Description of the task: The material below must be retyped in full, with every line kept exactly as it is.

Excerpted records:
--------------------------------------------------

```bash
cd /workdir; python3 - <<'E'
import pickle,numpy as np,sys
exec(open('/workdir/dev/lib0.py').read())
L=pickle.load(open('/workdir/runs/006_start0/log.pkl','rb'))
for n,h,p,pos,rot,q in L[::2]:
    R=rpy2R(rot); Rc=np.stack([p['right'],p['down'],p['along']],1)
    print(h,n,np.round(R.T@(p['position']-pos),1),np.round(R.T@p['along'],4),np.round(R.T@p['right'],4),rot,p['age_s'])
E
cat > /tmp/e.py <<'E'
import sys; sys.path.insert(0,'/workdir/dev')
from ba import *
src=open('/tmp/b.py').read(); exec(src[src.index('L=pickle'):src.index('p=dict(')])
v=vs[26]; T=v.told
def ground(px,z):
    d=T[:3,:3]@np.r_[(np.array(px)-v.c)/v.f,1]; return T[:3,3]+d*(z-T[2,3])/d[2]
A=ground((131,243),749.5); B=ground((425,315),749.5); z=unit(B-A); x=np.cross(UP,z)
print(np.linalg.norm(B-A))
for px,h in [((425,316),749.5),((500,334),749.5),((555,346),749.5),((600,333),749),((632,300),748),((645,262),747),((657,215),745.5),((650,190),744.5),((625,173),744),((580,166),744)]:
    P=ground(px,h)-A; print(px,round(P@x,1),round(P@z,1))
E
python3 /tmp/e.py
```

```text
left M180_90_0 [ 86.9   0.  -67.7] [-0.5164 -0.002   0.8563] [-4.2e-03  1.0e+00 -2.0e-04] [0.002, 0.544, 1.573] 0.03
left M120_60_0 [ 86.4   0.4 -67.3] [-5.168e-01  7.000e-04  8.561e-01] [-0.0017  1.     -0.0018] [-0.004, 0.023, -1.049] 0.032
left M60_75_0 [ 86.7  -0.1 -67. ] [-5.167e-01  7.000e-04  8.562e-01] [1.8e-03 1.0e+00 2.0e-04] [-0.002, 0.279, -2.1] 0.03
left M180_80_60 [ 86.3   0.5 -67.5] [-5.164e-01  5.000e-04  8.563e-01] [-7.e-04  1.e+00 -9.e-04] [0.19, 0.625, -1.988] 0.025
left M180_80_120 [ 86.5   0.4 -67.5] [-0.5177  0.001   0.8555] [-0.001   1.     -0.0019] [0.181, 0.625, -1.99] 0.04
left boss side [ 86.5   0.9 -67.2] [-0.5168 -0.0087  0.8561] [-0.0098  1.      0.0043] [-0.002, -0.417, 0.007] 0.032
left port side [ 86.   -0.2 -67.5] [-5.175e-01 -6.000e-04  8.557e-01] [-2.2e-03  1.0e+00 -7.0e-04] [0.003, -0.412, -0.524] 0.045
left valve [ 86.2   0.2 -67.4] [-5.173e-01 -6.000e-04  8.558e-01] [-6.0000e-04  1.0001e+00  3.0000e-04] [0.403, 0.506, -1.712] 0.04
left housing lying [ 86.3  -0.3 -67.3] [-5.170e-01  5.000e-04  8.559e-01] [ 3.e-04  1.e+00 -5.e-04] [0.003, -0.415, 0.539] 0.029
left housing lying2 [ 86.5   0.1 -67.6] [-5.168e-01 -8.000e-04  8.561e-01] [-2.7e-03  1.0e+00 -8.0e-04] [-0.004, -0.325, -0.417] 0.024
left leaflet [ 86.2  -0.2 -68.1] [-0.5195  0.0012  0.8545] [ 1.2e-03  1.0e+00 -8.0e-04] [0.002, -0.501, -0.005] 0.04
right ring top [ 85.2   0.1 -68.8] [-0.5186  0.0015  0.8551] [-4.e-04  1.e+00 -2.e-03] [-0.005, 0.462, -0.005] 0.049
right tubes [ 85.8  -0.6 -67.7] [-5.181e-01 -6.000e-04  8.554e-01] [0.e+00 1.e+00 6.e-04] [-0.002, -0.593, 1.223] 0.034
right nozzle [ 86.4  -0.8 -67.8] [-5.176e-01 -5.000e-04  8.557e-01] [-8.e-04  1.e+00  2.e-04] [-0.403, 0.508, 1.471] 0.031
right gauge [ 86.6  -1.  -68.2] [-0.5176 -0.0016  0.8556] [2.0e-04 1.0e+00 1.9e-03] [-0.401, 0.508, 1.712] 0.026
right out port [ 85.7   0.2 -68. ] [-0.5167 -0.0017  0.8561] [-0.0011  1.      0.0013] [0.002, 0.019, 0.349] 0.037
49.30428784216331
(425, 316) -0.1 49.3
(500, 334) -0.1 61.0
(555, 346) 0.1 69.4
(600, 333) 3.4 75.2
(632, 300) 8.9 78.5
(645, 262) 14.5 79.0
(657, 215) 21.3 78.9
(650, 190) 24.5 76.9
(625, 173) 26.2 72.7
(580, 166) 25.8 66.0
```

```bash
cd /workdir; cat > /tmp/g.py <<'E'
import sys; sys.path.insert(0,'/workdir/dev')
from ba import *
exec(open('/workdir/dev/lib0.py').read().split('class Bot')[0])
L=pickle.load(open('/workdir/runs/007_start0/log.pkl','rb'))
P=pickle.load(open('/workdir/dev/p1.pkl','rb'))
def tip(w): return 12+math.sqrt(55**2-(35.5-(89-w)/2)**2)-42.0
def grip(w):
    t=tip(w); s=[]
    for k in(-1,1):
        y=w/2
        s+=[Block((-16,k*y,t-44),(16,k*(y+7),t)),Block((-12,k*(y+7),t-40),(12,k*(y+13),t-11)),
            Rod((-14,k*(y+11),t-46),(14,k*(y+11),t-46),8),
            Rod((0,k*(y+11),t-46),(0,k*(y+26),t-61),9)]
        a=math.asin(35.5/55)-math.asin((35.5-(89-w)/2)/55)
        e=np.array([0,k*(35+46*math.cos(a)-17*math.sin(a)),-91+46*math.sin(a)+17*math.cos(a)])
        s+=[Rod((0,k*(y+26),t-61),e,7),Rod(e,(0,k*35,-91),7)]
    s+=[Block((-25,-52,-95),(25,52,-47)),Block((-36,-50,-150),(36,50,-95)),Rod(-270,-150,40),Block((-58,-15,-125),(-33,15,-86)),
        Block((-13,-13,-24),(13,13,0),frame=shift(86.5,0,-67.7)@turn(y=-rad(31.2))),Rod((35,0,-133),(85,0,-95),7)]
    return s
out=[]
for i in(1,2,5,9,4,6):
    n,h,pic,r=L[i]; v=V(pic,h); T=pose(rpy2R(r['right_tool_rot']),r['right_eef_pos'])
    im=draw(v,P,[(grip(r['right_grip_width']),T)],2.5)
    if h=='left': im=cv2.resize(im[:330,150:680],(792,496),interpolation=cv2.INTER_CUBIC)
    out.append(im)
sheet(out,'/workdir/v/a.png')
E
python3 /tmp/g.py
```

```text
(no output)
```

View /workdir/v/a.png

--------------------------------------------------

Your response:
```bash
cd /workdir; python3 - <<'E'
import pickle,numpy as np,sys
exec(open('/workdir/dev/lib0.py').read())
L=pickle.load(open('/workdir/runs/006_start0/log.pkl','rb'))
for n,h,p,pos,rot,q in L[::2]:
    R=rpy2R(rot); Rc=np.stack([p['right'],p['down'],p['along']],1)
    print(h,n,np.round(R.T@(p['position']-pos),1),np.round(R.T@p['along'],4),np.round(R.T@p['right'],4),rot,p['age_s'])
E
cat > /tmp/e.py <<'E'
import sys; sys.path.insert(0,'/workdir/dev')
from ba import *
src=open('/tmp/b.py').read(); exec(src[src.index('L=pickle'):src.index('p=dict(')])
v=vs[26]; T=v.told
def ground(px,z):
    d=T[:3,:3]@np.r_[(np.array(px)-v.c)/v.f,1]; return T[:3,3]+d*(z-T[2,3])/d[2]
A=ground((131,243),749.5); B=ground((425,315),749.5); z=unit(B-A); x=np.cross(UP,z)
print(np.linalg.norm(B-A))
for px,h in [((425,316),749.5),((500,334),749.5),((555,346),749.5),((600,333),749),((632,300),748),((645,262),747),((657,215),745.5),((650,190),744.5),((625,173),744),((580,166),744)]:
    P=ground(px,h)-A; print(px,round(P@x,1),round(P@z,1))
E
python3 /tmp/e.py
```

```text
left M180_90_0 [ 86.9   0.  -67.7] [-0.5164 -0.002   0.8563] [-4.2e-03  1.0e+00 -2.0e-04] [0.002, 0.544, 1.573] 0.03
left M120_60_0 [ 86.4   0.4 -67.3] [-5.168e-01  7.000e-04  8.561e-01] [-0.0017  1.     -0.0018] [-0.004, 0.023, -1.049] 0.032
left M60_75_0 [ 86.7  -0.1 -67. ] [-5.167e-01  7.000e-04  8.562e-01] [1.8e-03 1.0e+00 2.0e-04] [-0.002, 0.279, -2.1] 0.03
left M180_80_60 [ 86.3   0.5 -67.5] [-5.164e-01  5.000e-04  8.563e-01] [-7.e-04  1.e+00 -9.e-04] [0.19, 0.625, -1.988] 0.025
left M180_80_120 [ 86.5   0.4 -67.5] [-0.5177  0.001   0.8555] [-0.001   1.     -0.0019] [0.181, 0.625, -1.99] 0.04
left boss side [ 86.5   0.9 -67.2] [-0.5168 -0.0087  0.8561] [-0.0098  1.      0.0043] [-0.002, -0.417, 0.007] 0.032
left port side [ 86.   -0.2 -67.5] [-5.175e-01 -6.000e-04  8.557e-01] [-2.2e-03  1.0e+00 -7.0e-04] [0.003, -0.412, -0.524] 0.045
left valve [ 86.2   0.2 -67.4] [-5.173e-01 -6.000e-04  8.558e-01] [-6.0000e-04  1.0001e+00  3.0000e-04] [0.403, 0.506, -1.712] 0.04
left housing lying [ 86.3  -0.3 -67.3] [-5.170e-01  5.000e-04  8.559e-01] [ 3.e-04  1.e+00 -5.e-04] [0.003, -0.415, 0.539] 0.029
left housing lying2 [ 86.5   0.1 -67.6] [-5.168e-01 -8.000e-04  8.561e-01] [-2.7e-03  1.0e+00 -8.0e-04] [-0.004, -0.325, -0.417] 0.024
left leaflet [ 86.2  -0.2 -68.1] [-0.5195  0.0012  0.8545] [ 1.2e-03  1.0e+00 -8.0e-04] [0.002, -0.501, -0.005] 0.04
right ring top [ 85.2   0.1 -68.8] [-0.5186  0.0015  0.8551] [-4.e-04  1.e+00 -2.e-03] [-0.005, 0.462, -0.005] 0.049
right tubes [ 85.8  -0.6 -67.7] [-5.181e-01 -6.000e-04  8.554e-01] [0.e+00 1.e+00 6.e-04] [-0.002, -0.593, 1.223] 0.034
right nozzle [ 86.4  -0.8 -67.8] [-5.176e-01 -5.000e-04  8.557e-01] [-8.e-04  1.e+00  2.e-04] [-0.403, 0.508, 1.471] 0.031
right gauge [ 86.6  -1.  -68.2] [-0.5176 -0.0016  0.8556] [2.0e-04 1.0e+00 1.9e-03] [-0.401, 0.508, 1.712] 0.026
right out port [ 85.7   0.2 -68. ] [-0.5167 -0.0017  0.8561] [-0.0011  1.      0.0013] [0.002, 0.019, 0.349] 0.037
49.30428784216331
(425, 316) -0.1 49.3
(500, 334) -0.1 61.0
(555, 346) 0.1 69.4
(600, 333) 3.4 75.2
(632, 300) 8.9 78.5
(645, 262) 14.5 79.0
(657, 215) 21.3 78.9
(650, 190) 24.5 76.9
(625, 173) 26.2 72.7
(580, 166) 25.8 66.0
```

```bash
cd /workdir; cat > /tmp/g.py <<'E'
import sys; sys.path.insert(0,'/workdir/dev')
from ba import *
exec(open('/workdir/dev/lib0.py').read().split('class Bot')[0])
L=pickle.load(open('/workdir/runs/007_start0/log.pkl','rb'))
P=pickle.load(open('/workdir/dev/p1.pkl','rb'))
def tip(w): return 12+math.sqrt(55**2-(35.5-(89-w)/2)**2)-42.0
def grip(w):
    t=tip(w); s=[]
    for k in(-1,1):
        y=w/2
        s+=[Block((-16,k*y,t-44),(16,k*(y+7),t)),Block((-12,k*(y+7),t-40),(12,k*(y+13),t-11)),
            Rod((-14,k*(y+11),t-46),(14,k*(y+11),t-46),8),
            Rod((0,k*(y+11),t-46),(0,k*(y+26),t-61),9)]
        a=math.asin(35.5/55)-math.asin((35.5-(89-w)/2)/55)
        e=np.array([0,k*(35+46*math.cos(a)-17*math.sin(a)),-91+46*math.sin(a)+17*math.cos(a)])
        s+=[Rod((0,k*(y+26),t-61),e,7),Rod(e,(0,k*35,-91),7)]
    s+=[Block((-25,-52,-95),(25,52,-47)),Block((-36,-50,-150),(36,50,-95)),Rod(-270,-150,40),Block((-58,-15,-125),(-33,15,-86)),
        Block((-13,-13,-24),(13,13,0),frame=shift(86.5,0,-67.7)@turn(y=-rad(31.2))),Rod((35,0,-133),(85,0,-95),7)]
    return s
out=[]
for i in(1,2,5,9,4,6):
    n,h,pic,r=L[i]; v=V(pic,h); T=pose(rpy2R(r['right_tool_rot']),r['right_eef_pos'])
    im=draw(v,P,[(grip(r['right_grip_width']),T)],2.5)
    if h=='left': im=cv2.resize(im[:330,150:680],(792,496),interpolation=cv2.INTER_CUBIC)
    out.append(im)
sheet(out,'/workdir/v/a.png')
E
python3 /tmp/g.py
```

```text
(no output)
```

View /workdir/v/a.png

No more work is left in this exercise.